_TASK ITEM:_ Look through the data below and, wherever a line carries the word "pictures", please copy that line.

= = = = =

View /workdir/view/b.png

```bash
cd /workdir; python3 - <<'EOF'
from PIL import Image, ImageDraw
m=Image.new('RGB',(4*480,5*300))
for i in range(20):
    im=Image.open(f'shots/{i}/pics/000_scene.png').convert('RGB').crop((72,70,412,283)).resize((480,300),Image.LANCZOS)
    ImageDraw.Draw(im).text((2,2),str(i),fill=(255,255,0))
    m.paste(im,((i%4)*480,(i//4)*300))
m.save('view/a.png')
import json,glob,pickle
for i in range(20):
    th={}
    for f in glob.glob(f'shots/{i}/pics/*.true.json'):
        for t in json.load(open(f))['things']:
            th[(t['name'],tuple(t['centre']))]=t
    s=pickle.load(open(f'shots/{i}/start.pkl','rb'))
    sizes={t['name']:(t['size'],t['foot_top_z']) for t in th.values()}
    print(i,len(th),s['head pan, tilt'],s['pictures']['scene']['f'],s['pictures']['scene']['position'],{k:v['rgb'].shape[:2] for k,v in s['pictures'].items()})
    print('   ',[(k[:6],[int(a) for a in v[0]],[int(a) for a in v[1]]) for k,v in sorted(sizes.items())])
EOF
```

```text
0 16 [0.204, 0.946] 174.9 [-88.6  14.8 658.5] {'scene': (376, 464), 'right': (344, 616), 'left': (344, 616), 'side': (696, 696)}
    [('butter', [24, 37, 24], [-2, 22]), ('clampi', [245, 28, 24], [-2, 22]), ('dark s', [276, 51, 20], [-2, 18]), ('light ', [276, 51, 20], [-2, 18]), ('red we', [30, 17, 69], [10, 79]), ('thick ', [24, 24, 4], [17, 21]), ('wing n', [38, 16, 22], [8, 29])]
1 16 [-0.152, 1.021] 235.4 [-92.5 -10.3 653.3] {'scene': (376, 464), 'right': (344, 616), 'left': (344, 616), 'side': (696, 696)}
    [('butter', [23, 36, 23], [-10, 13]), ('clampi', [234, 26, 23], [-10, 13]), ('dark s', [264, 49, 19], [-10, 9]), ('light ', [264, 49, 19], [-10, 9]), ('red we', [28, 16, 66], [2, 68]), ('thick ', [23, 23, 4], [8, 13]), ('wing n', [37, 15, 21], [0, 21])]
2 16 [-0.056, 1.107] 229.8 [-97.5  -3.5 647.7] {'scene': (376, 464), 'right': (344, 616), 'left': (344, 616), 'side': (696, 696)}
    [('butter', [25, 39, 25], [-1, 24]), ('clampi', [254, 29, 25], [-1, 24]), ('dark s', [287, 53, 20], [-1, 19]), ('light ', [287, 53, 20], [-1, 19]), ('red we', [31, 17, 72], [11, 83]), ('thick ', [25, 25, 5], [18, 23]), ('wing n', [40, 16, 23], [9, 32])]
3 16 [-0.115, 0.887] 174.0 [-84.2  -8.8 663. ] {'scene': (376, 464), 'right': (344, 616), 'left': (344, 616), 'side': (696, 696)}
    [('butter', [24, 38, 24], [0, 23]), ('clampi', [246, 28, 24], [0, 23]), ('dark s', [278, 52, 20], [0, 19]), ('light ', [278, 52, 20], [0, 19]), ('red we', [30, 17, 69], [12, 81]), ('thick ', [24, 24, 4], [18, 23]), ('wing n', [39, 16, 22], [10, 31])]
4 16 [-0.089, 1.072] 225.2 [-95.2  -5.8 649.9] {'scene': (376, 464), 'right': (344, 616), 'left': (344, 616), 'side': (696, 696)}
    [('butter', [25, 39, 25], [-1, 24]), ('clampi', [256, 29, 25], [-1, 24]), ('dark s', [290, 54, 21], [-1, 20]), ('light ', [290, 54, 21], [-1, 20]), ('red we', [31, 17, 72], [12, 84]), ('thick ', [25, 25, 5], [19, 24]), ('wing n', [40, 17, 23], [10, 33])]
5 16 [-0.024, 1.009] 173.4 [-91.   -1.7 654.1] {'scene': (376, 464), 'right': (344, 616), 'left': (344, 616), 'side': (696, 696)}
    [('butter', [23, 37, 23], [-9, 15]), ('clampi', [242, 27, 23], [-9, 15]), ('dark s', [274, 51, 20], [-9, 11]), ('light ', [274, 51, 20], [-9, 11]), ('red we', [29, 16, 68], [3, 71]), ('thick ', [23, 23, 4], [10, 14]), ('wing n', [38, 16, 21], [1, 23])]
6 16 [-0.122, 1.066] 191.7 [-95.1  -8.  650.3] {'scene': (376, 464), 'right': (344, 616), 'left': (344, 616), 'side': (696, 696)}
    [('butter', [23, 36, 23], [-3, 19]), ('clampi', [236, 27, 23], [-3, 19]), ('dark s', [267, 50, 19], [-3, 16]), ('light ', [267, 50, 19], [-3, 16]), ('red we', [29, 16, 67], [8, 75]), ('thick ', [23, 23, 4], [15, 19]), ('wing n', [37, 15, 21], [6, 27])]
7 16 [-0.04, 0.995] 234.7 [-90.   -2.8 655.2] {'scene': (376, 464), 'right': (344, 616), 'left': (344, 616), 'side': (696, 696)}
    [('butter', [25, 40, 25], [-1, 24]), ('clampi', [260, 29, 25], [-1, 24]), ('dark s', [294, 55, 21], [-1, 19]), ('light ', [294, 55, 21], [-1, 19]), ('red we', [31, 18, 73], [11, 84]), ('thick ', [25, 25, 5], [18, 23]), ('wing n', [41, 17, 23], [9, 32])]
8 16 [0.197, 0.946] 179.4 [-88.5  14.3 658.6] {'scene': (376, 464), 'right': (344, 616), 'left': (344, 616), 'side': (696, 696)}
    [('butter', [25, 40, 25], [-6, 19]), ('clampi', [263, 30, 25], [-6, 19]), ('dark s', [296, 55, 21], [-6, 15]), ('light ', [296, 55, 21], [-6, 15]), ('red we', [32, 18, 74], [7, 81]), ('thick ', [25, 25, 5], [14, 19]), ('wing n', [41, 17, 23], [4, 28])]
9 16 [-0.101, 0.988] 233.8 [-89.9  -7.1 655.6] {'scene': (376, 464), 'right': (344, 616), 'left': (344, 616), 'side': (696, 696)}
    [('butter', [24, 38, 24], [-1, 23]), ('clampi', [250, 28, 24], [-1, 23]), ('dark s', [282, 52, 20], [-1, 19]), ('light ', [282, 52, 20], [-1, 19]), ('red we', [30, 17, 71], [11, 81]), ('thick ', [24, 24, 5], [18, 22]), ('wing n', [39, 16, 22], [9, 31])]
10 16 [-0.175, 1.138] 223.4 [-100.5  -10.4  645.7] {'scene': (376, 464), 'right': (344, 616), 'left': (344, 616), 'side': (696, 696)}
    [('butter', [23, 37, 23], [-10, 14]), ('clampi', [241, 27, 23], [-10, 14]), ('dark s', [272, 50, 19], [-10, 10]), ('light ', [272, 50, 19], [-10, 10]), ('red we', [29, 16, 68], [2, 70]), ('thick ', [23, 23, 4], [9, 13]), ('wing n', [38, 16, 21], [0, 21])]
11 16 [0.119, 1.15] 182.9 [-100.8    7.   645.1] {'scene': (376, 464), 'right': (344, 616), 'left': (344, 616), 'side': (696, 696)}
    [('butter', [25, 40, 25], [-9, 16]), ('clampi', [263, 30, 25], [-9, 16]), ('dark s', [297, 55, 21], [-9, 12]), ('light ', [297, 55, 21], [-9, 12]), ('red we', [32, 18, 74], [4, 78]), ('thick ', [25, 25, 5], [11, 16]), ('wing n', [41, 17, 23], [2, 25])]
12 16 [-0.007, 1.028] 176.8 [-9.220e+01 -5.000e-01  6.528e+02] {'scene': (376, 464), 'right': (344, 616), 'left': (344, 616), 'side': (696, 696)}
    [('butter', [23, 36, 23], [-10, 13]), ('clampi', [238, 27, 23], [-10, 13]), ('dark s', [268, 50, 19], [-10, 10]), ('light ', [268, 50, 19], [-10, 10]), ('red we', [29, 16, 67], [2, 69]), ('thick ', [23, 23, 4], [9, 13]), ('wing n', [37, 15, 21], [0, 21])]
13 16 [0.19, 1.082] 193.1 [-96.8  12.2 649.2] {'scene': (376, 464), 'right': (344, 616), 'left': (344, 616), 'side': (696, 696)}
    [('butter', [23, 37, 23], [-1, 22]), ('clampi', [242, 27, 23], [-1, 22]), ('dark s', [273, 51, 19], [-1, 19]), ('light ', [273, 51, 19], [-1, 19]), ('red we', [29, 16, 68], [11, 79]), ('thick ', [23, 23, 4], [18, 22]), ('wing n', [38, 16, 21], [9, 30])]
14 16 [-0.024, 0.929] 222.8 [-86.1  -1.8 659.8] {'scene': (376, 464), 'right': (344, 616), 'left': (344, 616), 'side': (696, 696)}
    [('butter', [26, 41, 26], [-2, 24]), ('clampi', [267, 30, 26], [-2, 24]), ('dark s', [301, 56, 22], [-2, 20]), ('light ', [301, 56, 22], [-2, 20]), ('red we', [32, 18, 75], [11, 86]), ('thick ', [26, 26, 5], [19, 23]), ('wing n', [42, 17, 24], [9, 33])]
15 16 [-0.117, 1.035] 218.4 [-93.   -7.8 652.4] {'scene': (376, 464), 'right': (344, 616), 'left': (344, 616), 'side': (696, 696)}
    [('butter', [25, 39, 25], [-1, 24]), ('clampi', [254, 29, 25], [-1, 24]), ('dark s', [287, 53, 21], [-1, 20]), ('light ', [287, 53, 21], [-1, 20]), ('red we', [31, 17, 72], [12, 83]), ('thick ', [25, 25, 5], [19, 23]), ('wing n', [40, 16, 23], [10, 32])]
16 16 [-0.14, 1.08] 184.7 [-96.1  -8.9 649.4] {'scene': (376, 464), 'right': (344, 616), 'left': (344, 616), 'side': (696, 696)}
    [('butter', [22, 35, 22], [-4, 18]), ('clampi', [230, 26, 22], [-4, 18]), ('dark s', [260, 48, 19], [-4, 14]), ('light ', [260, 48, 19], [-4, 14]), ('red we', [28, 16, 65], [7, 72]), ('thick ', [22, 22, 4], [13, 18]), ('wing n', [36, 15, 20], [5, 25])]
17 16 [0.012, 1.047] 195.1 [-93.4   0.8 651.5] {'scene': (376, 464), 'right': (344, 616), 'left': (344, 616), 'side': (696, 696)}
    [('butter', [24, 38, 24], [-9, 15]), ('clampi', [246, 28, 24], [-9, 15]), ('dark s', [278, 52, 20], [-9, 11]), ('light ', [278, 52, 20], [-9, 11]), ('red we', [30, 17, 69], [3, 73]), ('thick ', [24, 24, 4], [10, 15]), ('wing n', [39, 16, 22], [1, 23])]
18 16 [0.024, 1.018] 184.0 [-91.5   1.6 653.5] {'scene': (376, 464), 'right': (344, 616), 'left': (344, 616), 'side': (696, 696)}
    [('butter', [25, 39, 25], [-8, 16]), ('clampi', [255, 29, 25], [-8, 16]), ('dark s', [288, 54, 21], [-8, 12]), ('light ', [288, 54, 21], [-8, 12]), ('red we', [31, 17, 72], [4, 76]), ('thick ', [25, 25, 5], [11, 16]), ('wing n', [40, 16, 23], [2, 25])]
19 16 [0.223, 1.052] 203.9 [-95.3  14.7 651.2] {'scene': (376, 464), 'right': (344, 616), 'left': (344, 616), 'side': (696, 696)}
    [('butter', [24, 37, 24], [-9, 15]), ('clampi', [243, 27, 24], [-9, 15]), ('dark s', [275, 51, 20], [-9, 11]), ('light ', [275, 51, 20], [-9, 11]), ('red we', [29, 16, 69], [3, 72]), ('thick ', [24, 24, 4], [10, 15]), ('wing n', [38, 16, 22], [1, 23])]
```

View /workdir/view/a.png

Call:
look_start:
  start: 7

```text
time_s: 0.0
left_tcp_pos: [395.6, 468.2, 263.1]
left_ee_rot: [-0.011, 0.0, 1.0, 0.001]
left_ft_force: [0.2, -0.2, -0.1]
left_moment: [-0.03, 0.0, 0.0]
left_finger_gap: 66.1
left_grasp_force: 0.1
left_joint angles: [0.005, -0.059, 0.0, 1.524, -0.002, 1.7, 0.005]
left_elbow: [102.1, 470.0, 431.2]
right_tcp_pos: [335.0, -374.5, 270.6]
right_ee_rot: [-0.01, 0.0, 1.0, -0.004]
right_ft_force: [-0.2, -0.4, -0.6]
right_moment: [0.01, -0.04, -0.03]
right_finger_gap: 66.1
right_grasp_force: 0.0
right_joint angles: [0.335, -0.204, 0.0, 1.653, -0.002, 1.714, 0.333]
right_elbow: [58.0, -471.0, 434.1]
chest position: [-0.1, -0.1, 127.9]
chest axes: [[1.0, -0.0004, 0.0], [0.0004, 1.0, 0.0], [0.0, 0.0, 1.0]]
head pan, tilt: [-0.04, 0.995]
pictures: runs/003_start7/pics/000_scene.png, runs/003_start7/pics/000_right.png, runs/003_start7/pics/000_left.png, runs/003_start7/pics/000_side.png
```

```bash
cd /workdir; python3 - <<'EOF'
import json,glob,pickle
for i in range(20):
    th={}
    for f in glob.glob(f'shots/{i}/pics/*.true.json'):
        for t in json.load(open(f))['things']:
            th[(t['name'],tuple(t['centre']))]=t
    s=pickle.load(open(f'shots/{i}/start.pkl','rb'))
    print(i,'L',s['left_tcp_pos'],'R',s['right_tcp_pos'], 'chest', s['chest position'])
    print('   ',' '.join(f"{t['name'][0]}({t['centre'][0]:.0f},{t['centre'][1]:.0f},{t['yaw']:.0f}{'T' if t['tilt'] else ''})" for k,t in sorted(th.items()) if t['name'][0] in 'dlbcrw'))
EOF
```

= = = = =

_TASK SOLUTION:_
    print(i,len(th),s['head pan, tilt'],s['pictures']['scene']['f'],s['pictures']['scene']['position'],{k:v['rgb'].shape[:2] for k,v in s['pictures'].items()})
pictures: runs/003_start7/pics/000_scene.png, runs/003_start7/pics/000_right.png, runs/003_start7/pics/000_left.png, runs/003_start7/pics/000_side.png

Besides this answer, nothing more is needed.